Les arythmies sont plus fréquentes chez les personnes de plus de 60 ans. Les personnes ayant des antécédents de maladies cardiovasculaires, telles qu’une cardiomégalie (cœur hypertrophié), un infarctus du myocarde, une hypertension artérielle et une athérosclérose, sont également plus susceptibles de développer ce problème. Toute personne ayant déjà souffert de fibrillation auriculaire peut ressentir à nouveau des palpitations à tout moment, et pas seulement en cas d’abus d’alcool.

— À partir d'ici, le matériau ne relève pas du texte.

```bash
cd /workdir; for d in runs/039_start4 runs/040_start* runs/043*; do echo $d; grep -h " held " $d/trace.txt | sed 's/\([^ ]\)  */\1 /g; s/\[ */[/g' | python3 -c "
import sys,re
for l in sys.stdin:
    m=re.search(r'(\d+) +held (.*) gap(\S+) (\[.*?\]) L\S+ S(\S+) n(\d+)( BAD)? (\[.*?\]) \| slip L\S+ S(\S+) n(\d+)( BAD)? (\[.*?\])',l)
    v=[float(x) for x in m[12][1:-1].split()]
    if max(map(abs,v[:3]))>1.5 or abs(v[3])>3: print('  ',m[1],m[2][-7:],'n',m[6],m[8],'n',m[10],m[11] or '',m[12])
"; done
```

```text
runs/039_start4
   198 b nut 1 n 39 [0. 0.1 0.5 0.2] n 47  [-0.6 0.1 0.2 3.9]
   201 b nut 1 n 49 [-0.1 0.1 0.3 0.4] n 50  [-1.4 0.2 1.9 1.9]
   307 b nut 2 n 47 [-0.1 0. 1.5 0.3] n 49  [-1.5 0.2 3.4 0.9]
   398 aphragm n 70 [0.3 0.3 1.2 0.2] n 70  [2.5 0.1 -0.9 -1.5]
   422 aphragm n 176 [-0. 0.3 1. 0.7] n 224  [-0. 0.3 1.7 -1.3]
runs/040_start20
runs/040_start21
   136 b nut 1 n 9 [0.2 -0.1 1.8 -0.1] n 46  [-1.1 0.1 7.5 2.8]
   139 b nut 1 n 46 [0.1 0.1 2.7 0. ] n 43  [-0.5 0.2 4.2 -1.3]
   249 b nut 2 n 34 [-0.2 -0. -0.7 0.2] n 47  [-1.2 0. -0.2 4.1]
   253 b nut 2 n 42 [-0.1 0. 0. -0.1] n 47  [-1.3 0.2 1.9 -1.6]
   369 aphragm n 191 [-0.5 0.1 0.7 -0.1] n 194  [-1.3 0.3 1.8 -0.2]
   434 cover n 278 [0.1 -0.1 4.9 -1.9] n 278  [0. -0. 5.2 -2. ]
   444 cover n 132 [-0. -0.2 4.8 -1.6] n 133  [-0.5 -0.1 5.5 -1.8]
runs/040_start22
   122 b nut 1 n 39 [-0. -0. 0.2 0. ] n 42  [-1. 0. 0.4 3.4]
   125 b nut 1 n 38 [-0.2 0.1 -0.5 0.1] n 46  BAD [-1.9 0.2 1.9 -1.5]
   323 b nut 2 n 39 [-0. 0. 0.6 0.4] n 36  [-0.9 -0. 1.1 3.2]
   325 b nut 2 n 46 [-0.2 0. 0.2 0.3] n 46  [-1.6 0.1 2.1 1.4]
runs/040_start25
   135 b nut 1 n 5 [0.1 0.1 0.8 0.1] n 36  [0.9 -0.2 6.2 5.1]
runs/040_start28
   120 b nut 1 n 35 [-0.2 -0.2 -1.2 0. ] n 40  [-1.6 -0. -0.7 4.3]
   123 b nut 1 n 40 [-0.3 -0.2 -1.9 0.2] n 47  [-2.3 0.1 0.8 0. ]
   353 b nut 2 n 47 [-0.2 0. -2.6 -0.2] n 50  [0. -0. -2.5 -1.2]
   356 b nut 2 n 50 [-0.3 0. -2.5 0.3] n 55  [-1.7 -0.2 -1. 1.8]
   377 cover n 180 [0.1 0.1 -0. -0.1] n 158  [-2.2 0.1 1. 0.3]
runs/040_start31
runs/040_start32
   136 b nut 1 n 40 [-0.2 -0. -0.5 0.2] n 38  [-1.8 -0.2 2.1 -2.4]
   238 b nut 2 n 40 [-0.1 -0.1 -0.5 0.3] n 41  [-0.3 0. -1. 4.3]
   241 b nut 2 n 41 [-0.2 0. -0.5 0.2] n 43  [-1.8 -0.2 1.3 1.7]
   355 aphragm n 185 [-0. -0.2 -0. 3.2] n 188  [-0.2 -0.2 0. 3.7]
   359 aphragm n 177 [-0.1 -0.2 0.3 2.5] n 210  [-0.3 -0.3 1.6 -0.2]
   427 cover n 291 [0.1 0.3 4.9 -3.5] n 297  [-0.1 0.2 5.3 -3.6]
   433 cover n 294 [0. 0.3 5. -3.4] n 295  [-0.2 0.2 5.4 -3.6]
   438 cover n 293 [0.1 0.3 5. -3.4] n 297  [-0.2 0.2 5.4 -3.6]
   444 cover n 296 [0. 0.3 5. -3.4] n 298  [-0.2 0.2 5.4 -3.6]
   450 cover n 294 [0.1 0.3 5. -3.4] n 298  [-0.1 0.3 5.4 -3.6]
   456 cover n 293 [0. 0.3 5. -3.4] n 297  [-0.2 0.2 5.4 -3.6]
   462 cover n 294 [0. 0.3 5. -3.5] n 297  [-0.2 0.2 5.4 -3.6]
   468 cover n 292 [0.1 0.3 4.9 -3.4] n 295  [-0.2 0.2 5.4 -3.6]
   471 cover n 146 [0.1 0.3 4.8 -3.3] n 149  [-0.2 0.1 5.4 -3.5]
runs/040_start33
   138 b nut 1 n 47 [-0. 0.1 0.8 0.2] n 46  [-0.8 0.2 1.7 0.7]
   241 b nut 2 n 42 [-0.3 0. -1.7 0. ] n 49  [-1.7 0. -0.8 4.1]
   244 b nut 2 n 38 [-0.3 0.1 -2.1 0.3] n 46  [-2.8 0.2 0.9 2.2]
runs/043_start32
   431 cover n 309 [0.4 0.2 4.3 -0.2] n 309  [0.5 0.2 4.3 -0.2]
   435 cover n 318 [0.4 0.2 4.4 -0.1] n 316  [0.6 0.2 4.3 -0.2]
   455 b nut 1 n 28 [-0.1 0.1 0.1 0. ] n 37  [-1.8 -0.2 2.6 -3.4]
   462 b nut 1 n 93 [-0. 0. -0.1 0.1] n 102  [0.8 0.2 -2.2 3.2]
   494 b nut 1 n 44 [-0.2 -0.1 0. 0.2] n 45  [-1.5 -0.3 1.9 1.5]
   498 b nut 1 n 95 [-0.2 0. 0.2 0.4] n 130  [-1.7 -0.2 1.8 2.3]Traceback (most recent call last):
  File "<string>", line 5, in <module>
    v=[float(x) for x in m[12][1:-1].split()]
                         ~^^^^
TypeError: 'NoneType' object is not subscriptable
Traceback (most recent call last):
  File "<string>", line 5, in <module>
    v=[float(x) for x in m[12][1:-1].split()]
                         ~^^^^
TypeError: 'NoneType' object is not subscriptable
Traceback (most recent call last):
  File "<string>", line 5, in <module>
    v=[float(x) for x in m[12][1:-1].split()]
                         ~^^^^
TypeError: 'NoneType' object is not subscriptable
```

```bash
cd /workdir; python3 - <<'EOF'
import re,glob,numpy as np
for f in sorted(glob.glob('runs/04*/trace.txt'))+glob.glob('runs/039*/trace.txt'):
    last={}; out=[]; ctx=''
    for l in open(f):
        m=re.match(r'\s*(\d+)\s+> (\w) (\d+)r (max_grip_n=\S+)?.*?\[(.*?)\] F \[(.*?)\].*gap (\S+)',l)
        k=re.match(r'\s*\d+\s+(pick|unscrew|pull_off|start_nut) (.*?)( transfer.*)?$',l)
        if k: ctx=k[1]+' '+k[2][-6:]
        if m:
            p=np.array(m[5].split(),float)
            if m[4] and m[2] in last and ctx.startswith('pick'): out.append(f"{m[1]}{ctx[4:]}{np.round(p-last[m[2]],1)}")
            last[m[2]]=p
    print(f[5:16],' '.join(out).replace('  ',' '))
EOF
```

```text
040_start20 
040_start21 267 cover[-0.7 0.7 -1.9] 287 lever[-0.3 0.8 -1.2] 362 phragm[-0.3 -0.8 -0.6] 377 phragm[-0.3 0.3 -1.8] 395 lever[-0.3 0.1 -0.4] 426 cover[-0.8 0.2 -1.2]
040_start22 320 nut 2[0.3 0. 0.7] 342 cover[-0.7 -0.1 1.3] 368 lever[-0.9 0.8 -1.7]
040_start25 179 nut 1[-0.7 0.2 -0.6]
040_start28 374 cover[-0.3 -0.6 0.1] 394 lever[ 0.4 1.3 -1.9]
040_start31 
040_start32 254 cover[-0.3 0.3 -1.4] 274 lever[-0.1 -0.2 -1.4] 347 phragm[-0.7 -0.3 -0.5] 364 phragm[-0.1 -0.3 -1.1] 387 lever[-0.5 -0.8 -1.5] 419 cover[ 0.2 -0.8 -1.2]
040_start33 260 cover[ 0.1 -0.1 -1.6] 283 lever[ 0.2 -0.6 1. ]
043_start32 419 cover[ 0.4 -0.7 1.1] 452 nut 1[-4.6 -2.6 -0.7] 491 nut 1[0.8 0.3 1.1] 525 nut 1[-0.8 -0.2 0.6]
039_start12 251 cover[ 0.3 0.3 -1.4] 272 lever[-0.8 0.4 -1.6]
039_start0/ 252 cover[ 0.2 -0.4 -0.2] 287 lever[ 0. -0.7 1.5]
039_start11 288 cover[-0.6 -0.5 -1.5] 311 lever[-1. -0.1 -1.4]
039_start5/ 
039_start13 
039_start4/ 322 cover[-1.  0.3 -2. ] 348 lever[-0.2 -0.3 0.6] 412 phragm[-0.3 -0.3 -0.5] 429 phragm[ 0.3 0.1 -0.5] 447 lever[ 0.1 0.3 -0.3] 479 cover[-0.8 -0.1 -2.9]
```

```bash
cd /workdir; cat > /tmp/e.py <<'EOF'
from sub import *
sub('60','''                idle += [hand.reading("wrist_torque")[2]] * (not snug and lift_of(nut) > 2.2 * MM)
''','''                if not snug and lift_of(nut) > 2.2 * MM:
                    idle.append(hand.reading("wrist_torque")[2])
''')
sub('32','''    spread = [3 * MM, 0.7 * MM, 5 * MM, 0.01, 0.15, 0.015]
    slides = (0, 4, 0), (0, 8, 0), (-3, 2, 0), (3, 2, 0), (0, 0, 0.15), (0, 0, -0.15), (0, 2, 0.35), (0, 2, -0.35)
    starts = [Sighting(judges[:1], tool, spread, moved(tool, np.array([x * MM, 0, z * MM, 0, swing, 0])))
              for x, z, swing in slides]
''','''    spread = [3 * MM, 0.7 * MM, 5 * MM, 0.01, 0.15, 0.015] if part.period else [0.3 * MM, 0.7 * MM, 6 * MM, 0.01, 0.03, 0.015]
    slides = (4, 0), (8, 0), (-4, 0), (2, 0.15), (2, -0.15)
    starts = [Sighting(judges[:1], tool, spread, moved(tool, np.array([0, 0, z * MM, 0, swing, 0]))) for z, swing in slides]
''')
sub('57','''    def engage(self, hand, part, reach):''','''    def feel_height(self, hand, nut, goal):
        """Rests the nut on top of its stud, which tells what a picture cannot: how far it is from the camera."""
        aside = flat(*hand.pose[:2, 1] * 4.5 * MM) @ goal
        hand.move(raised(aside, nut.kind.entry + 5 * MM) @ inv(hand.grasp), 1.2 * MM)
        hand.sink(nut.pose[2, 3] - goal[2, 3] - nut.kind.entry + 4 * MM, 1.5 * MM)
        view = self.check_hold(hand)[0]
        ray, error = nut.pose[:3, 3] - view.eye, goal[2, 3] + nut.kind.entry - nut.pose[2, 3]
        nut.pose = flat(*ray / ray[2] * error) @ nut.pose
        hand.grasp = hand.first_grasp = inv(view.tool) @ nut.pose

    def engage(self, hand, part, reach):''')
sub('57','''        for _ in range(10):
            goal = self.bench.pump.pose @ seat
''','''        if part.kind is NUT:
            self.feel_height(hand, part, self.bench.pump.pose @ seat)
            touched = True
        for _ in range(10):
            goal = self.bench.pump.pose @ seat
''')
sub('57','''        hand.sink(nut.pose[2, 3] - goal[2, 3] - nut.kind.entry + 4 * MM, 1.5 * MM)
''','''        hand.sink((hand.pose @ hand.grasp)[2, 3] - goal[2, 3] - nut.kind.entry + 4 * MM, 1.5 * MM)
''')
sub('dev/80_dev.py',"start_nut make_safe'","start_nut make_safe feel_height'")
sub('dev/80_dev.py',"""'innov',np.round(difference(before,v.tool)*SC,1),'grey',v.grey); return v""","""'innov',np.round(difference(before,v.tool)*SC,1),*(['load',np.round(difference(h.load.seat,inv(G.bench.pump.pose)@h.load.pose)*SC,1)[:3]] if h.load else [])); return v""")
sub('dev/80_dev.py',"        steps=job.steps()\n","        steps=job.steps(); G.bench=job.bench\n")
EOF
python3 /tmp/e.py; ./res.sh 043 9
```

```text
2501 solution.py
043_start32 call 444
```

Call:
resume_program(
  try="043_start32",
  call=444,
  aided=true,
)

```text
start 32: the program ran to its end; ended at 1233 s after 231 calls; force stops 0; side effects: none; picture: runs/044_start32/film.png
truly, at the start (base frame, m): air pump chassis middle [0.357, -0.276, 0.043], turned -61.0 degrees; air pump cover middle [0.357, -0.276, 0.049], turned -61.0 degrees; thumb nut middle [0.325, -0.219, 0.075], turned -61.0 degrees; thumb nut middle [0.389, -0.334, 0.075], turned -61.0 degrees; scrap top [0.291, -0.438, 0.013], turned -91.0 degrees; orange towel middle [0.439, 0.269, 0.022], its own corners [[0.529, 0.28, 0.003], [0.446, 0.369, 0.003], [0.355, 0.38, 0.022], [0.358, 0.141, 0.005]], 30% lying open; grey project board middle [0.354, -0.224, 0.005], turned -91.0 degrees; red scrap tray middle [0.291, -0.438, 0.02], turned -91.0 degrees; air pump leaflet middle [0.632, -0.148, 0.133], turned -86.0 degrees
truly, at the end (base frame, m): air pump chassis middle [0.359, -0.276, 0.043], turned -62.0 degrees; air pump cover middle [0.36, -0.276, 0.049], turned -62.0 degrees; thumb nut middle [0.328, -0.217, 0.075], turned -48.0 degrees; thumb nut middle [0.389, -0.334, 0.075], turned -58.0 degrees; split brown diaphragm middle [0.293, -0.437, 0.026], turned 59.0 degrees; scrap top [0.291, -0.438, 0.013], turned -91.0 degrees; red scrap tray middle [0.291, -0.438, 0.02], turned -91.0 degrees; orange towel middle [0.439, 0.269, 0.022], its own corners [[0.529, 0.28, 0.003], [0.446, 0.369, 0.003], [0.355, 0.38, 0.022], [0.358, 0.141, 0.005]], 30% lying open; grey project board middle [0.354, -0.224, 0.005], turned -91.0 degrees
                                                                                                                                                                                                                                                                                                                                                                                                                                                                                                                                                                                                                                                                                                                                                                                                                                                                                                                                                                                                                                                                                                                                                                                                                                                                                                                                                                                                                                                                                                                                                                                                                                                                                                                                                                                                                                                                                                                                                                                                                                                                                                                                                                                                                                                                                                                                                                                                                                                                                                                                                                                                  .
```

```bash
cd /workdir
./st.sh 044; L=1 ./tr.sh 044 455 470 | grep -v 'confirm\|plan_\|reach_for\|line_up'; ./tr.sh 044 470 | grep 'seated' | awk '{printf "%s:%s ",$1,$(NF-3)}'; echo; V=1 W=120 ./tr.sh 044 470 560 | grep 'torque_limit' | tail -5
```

Il est important de consulter un cardiologue pour enquêter sur la maladie et la traiter de manière préventive.
« L’équilibre doit être le maître mot. Si quelqu’un aime boire pour faire la fête, il peut le faire avec modération, en évitant les excès. »
Guilherme Drummond Fenelon Costa, cardiologue, hôpital Israelita Einstein
En plus de surveiller la quantité d’alcool consommée, il est important d’espacer les prises pour permettre à l’organisme de métaboliser la substance, de rester hydraté, de manger des repas légers et de dormir suffisamment.